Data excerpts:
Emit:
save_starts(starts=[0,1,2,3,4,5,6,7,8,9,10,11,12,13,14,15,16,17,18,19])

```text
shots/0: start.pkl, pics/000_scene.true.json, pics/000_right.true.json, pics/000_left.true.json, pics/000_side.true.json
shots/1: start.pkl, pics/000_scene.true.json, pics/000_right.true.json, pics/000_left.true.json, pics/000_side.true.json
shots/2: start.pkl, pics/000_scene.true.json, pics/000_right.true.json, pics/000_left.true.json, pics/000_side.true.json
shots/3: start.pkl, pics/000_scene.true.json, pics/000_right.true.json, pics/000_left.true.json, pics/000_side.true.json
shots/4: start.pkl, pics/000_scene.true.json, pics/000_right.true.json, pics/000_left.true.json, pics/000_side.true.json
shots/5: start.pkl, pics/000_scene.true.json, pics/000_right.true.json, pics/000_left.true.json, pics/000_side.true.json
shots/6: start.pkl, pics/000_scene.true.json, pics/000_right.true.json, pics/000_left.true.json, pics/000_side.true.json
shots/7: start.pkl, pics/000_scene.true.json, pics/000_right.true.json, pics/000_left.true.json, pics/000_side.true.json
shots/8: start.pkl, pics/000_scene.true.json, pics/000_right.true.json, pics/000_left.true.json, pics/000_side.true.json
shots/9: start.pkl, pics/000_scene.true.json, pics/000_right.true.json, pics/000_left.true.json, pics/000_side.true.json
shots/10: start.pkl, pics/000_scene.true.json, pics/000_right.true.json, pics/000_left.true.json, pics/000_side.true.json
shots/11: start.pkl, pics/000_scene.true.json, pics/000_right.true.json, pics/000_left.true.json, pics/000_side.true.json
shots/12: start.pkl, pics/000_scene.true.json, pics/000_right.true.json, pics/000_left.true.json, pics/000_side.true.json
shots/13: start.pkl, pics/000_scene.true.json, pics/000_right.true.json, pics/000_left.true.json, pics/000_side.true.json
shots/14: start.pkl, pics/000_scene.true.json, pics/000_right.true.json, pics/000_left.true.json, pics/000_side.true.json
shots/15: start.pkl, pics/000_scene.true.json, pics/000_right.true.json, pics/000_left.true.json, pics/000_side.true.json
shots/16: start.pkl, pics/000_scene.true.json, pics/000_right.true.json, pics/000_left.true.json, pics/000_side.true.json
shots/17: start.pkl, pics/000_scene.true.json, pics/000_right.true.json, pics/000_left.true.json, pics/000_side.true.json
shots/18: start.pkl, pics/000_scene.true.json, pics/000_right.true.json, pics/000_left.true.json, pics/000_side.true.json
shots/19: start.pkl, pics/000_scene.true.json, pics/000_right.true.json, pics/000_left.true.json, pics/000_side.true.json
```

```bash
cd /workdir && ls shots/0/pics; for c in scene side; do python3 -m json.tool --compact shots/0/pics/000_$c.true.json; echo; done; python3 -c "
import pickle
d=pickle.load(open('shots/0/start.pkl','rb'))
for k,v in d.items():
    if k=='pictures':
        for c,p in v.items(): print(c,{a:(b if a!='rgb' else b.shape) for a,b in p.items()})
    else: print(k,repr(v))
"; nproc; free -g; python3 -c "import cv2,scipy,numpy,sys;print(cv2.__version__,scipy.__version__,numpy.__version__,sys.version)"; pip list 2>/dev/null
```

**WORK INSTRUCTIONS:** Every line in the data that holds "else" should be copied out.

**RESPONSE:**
        for c,p in v.items(): print(c,{a:(b if a!='rgb' else b.shape) for a,b in p.items()})
    else: print(k,repr(v))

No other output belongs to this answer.